Integrative Data Project
Overview
The integrative data project is a cumulative demonstration of all Quarter 1 learning objectives in a single coherent workflow. In addition to demonstrating each of the 12 core standards, the project should holistically show your ability to plan, execute, and document a complete data analysis from start to finish using reproducible and transparent research practices.
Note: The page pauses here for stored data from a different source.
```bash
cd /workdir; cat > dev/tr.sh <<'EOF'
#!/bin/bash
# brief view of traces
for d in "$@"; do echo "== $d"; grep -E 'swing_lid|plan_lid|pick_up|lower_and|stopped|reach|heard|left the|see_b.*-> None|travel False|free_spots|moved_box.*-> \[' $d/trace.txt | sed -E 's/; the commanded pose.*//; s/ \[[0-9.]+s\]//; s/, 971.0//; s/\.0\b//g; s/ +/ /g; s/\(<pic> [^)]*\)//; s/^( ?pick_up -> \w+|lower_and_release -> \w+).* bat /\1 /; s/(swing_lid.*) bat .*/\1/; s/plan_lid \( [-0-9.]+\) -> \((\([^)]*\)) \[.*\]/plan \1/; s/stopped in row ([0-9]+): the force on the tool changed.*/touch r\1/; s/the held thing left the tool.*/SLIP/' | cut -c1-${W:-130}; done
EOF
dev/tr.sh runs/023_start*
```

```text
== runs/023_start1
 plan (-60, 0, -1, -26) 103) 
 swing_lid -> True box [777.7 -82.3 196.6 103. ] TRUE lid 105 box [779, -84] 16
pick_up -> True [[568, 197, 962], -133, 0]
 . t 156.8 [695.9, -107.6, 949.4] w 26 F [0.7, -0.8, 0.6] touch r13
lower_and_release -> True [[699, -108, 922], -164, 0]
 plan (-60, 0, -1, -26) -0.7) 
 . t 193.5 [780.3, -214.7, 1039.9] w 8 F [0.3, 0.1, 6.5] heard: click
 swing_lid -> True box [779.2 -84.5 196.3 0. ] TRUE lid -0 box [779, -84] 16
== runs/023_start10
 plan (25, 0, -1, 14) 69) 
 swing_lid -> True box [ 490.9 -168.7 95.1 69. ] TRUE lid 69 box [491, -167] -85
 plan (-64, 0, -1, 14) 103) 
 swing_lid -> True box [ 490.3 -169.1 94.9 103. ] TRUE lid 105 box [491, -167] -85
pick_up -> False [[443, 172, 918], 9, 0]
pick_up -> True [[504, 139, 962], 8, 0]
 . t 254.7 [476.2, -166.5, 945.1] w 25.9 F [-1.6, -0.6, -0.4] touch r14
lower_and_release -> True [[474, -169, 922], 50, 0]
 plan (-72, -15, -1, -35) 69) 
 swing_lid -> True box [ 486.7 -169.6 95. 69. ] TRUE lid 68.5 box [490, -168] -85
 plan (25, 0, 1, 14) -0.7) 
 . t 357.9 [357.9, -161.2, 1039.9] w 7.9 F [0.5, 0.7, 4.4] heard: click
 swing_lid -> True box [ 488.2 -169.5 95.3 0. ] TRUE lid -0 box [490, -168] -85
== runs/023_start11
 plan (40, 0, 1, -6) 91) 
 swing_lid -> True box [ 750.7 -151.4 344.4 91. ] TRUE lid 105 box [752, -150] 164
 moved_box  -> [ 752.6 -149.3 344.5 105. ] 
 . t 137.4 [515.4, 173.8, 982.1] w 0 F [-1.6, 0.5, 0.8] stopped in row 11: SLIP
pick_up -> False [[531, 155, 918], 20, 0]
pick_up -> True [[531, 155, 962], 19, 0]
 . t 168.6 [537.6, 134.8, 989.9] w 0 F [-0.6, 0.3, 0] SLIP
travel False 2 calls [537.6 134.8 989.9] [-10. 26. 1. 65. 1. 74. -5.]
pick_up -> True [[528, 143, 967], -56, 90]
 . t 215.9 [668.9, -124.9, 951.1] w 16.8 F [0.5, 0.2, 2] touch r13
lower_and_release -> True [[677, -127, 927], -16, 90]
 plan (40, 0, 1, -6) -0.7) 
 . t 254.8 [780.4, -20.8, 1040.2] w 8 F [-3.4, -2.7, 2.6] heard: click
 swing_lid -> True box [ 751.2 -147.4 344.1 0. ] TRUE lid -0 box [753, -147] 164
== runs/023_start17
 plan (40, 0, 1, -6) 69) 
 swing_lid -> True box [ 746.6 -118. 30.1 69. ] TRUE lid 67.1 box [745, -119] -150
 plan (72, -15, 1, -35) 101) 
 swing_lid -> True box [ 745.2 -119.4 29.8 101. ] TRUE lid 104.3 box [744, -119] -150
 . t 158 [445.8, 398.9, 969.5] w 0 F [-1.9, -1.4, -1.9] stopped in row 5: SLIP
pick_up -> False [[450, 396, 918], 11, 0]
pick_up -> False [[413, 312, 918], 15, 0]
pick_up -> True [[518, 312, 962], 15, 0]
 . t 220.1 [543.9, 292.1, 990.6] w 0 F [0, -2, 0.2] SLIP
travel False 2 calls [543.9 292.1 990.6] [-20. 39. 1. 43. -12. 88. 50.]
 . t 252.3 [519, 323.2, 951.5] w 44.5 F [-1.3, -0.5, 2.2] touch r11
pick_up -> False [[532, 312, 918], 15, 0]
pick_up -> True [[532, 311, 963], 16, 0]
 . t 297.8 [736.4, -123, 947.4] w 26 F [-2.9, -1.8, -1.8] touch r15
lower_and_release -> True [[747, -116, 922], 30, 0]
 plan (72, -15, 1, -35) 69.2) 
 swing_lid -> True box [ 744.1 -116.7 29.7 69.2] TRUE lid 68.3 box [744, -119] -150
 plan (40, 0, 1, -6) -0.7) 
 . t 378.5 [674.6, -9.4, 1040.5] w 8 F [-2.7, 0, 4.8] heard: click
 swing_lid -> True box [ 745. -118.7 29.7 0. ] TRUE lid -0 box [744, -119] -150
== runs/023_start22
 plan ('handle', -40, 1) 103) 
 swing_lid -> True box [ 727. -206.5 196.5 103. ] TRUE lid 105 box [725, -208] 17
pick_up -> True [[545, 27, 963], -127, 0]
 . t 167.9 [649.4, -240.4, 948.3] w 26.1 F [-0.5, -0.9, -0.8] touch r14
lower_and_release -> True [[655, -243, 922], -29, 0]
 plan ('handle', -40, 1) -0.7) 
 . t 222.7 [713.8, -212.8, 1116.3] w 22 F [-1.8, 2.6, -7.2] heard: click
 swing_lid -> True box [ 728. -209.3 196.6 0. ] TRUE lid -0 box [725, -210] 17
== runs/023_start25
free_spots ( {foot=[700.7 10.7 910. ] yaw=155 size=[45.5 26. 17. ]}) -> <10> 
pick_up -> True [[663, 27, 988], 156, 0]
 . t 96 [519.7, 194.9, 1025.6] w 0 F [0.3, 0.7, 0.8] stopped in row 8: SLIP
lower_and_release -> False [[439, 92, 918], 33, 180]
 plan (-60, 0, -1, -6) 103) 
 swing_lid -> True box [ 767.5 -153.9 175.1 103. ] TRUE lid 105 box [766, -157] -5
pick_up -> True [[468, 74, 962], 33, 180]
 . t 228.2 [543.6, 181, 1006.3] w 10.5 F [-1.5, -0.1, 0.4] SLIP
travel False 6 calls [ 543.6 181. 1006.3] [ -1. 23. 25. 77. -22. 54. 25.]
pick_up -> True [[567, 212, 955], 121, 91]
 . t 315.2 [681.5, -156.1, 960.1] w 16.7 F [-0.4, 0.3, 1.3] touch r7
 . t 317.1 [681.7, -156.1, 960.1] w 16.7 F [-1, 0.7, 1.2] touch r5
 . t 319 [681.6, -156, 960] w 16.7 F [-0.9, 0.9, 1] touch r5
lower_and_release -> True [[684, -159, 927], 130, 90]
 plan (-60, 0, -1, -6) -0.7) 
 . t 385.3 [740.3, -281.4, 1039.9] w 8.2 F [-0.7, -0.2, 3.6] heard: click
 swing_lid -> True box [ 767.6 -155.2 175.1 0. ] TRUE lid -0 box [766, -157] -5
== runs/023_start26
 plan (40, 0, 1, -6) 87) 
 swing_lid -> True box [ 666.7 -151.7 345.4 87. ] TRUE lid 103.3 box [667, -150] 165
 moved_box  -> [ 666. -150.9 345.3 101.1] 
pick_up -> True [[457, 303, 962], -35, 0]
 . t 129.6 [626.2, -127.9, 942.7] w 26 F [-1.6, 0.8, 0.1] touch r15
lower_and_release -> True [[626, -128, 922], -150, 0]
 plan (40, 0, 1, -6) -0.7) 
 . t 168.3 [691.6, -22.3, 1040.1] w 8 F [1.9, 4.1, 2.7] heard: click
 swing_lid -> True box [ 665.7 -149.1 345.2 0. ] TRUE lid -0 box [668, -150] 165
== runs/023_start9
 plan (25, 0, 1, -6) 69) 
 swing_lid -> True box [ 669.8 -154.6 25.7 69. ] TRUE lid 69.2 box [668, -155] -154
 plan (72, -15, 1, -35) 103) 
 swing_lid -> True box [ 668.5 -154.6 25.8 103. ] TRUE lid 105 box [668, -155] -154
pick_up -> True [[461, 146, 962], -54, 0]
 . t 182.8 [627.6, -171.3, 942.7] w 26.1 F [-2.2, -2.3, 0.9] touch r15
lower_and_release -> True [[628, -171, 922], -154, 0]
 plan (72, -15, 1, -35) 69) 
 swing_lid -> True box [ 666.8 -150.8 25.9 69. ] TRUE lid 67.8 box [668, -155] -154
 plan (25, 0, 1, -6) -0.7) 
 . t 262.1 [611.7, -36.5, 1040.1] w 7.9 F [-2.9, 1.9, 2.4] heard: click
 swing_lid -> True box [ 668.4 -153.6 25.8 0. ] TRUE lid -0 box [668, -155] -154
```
The final project will look like a complete data analysis report created with RStudio and maintained in a GitHub repo that includes:
- Data import
- Data wrangling/cleaning
- Basic descriptive statistics
- Simple data visualization
- Narrative markdown text explaining your choices and findings
The project will use a single dataset of your choice. You may either use data from your own research or select a publicly available dataset.
Grading
The data project is worth 20 points toward your final course grade. Points are earned as follows:
| Points | Component | Description |
|---|---|---|
| 12 | Core standards | Demonstrate all 12 core standards at least at the 4-point level within your project. Each standard demonstrated earns 1 point. |
| 2 | Reproducibility | Your code is fully reproducible, with no errors when run from start to finish in a clean R environment. |
| 2 | Documentation | Your code is clearly commented, and your Quarto document includes narrative text that explains your coding choices and data presentation. |
| 2 | Cohesion | Your data wrangling, statistics, and plots are clearly connected with narrative text and tell a coherent story about the data. |
| 2 | Presentation | Your Quarto document is well-formatted, so that the .qmd is each to work with and the knitted .pdf is professional and readable. |
“Above and beyond” demonstrations of core standards or exceptional quality may receive bonus points at the grader’s discretion, but the project cannot contribute more than 20 points to the final grade. In other words, outstanding use of one standard might earn you a point that compensates for weaker presentation or documentation, but not a point of extra credit.
Submission
You may submit the data project up to 3 times throughout the quarter. With each draft, you will also include a self-assessment, indicating which standards you believe you have demonstrated and how well you have met each of the grading components above. After scoring your work, your grader will provide feedback as a response to your self-assessment to help you improve your project for future submissions.
You are allowed – and encouraged! – to submit partial drafts of your project to confirm that you are on the right track before submitting a full draft. You aren’t expected to be able to demonstrate a skill before we cover it in class, so early submissions may only demonstrate a subset of the standards. That’s fine! Submitting a draft that shows only a few objectives will let you confirm that you are in fact meeting expectations for those objectives and will give you guidance on where to go next.
Grades for resubmissions will replace previous scores. Your grade for the data project will be the score earned on your last submission before the end-of-quarter deadline.
The Integrative Research Project is graded entirely as its own 20‑point assignment. Although you are required to demonstrate the 12 core learning objectives, your Core Standards Mastery score (out of 60) is calculated only from the standards-focused assignments and is not affected by your project score or project work.
Unless an assignment says otherwise or you receive advance permission from the professor, there should be no overlap in data or code between your core standards assignments and your integrative data project.